Predictive maintenance of abnormal wind turbine events by using machine learning based on condition monitoring for anomaly detection

The predictive maintenance of wind turbines has become a critical issue with the rapid development of wind power generation. The early detection of abnormal operation conditions can prevent failure status, which takes a long time to recover. Energy waste can also be reduced while maintenance efficiency can be improved by using a supervisory control and data acquisition (SCADA) system to monitor the operation status of wind turbines. Massive data are generated from different sensors during wind turbine operation, and SCADA can be used to gather reports about hundreds of possible abnormal conditions. The popular maintenance methods have been mostly designed on the basis of statistical analysis and data mining. However, such schemes need not only big data but also sophisticated processing techniques. This study addresses the aforementioned challenges by proposing a deep learning model with comprehensive data preprocessing and hyperparameter tuning on batch size to achieve abnormal early detection. The necessary data preprocessing is initially conducted besides the conventional data cleaning and normalization steps, and time-series data windowing and label settings are also performed.
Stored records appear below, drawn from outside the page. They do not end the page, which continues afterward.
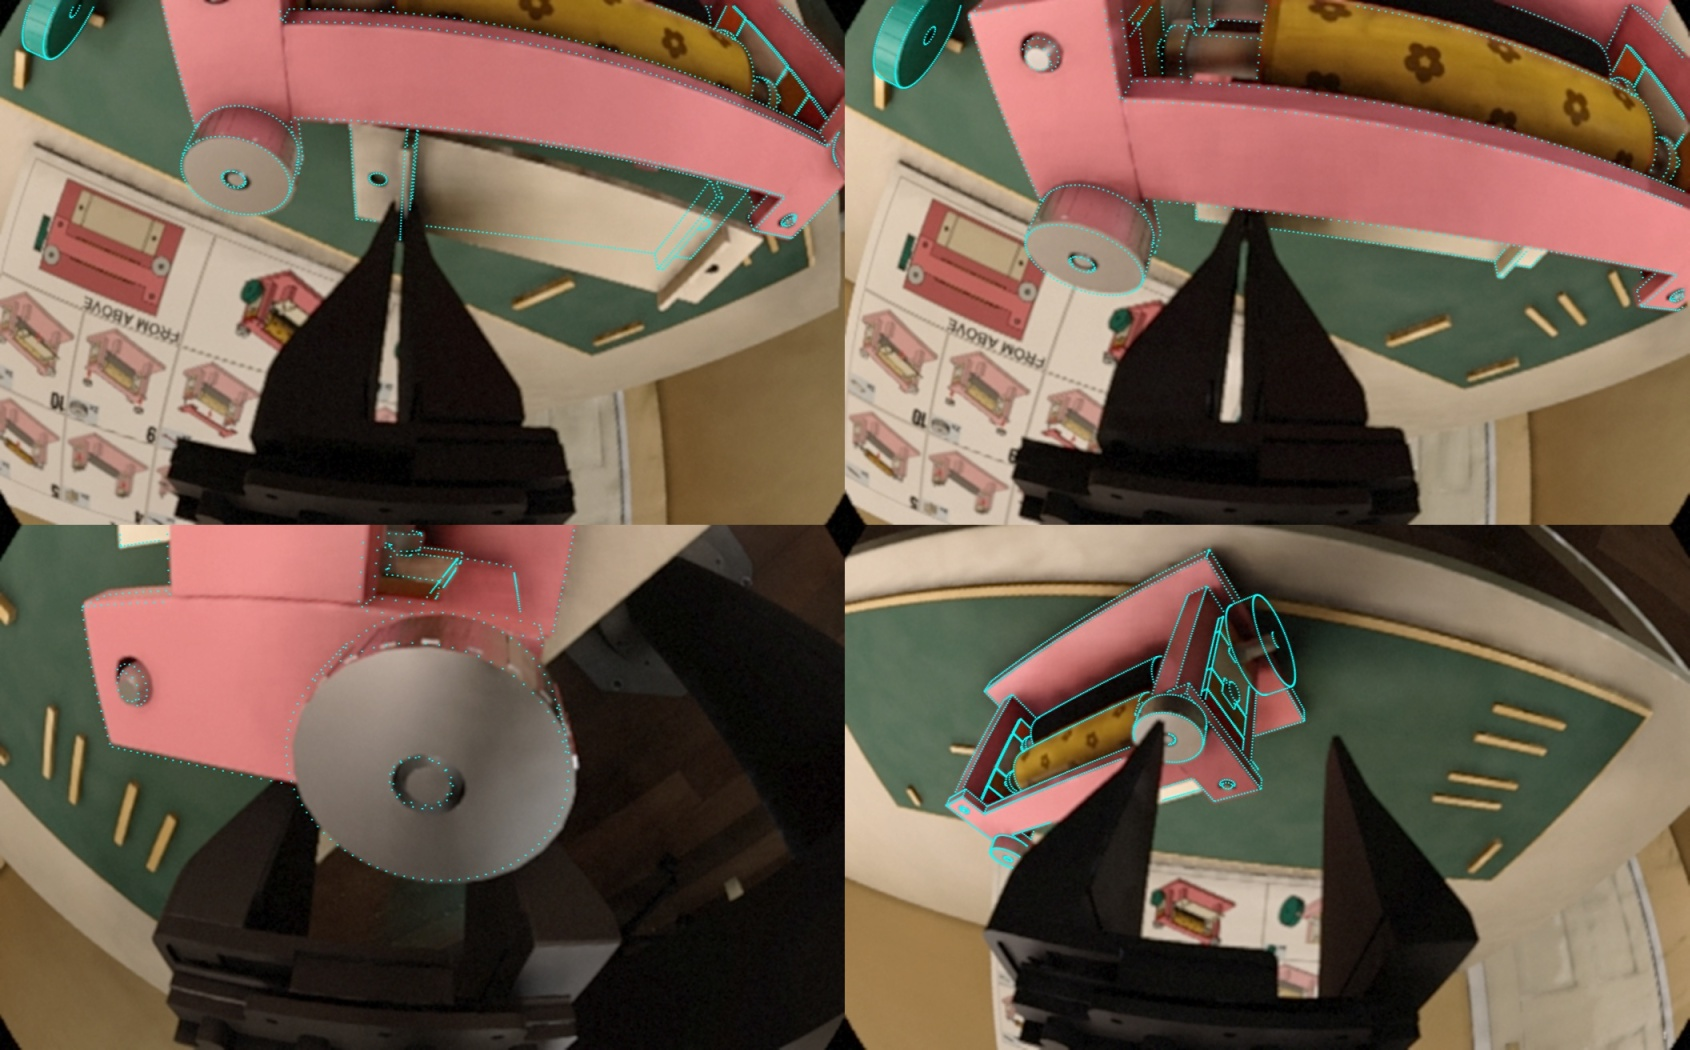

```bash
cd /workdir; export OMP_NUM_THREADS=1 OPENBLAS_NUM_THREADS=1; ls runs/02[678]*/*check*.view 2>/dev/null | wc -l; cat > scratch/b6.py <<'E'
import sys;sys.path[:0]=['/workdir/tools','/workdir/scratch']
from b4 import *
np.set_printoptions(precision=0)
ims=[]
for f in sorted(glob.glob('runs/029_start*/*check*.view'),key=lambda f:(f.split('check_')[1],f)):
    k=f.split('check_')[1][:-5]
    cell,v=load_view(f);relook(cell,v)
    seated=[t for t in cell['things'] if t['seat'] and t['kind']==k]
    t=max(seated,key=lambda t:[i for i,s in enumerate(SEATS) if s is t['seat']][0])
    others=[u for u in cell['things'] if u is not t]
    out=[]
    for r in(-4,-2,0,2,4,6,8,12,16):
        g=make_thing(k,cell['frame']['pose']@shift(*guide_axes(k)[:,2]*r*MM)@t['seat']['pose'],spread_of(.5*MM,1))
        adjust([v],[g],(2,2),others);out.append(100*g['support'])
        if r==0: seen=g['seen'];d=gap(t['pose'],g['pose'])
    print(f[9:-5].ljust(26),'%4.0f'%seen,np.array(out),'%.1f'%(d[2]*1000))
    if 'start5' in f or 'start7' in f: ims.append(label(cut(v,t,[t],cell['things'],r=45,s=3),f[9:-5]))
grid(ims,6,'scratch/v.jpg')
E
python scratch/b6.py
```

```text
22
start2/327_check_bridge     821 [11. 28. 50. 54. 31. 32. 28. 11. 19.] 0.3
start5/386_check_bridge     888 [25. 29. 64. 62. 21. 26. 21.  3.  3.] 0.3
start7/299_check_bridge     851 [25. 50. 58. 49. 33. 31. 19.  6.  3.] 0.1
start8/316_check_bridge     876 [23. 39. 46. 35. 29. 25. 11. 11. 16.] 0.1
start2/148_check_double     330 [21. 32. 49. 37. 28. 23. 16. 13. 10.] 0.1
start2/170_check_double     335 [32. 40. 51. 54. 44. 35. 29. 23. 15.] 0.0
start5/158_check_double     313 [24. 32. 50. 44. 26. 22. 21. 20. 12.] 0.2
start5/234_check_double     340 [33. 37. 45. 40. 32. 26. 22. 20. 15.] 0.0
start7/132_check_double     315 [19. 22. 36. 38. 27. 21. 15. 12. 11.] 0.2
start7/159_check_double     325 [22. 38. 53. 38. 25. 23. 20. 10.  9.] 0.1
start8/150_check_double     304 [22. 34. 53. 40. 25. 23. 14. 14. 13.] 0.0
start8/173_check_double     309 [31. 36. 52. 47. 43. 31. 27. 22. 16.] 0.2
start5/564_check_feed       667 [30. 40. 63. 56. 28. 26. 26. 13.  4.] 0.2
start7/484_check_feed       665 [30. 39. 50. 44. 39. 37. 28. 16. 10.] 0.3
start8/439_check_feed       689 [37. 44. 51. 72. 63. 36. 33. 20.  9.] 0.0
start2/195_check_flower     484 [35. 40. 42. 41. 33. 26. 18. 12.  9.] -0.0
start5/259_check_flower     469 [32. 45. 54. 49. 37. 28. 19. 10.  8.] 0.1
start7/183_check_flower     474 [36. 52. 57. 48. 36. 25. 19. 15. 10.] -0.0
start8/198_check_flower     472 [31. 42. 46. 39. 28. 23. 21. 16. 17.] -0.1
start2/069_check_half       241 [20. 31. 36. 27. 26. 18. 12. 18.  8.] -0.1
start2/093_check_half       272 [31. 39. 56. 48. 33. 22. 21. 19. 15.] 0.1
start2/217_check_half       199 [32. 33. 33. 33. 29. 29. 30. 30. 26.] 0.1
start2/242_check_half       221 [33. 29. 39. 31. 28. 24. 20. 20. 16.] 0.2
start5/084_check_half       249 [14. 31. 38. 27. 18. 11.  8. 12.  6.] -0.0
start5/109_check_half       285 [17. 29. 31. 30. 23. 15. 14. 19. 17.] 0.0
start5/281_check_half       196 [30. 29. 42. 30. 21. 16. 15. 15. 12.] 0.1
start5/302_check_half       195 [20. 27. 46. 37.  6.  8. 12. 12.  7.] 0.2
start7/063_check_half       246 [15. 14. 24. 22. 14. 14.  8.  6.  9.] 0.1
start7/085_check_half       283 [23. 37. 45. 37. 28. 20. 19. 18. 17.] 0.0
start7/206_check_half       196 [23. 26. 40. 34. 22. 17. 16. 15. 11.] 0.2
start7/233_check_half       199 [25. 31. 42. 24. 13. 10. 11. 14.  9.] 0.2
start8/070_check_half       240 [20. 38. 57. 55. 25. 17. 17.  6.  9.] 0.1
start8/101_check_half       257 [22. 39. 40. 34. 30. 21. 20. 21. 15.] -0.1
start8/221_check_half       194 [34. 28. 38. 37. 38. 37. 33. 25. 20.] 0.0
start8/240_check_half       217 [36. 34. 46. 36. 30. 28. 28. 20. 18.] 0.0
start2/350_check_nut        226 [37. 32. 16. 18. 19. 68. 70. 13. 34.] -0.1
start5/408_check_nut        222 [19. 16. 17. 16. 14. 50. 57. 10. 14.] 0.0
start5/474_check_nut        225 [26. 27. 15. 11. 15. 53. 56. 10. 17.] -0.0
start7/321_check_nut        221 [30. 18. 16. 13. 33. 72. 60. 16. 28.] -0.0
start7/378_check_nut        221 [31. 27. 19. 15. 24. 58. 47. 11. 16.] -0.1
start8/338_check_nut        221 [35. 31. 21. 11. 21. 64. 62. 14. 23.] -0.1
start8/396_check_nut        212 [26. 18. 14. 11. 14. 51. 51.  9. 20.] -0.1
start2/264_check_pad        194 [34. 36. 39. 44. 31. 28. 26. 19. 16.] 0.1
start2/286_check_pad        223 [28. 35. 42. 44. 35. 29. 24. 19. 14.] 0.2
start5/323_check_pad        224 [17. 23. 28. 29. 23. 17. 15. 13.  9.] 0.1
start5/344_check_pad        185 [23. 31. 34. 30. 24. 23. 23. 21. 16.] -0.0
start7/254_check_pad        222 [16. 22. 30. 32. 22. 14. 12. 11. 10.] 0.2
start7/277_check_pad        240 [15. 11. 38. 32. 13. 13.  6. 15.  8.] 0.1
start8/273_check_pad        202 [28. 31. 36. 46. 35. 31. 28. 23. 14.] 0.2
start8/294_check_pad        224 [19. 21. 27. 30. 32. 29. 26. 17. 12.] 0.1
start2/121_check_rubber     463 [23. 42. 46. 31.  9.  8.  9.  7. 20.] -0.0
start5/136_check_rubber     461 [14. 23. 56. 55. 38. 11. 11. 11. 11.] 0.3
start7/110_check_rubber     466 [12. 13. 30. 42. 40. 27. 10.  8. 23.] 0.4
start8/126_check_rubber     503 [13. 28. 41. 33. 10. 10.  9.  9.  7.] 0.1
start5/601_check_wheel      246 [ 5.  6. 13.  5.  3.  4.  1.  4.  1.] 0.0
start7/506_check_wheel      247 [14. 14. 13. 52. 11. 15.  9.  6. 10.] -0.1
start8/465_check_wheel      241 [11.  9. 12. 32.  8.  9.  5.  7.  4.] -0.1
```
Then, the imbalanced classes in the records are addressed by adopting an augmentation scheme called the synthetic minority oversampling technique. Principal component analysis is also used to enhance the training. Finally, the proposed deep learning method with fine-tuning is compared with three machine learning models for early anomaly event detection. Experimental results show that the proposed scheme can identify potential faults 72 hours before they occur, and the precision rate exceeds 90 %.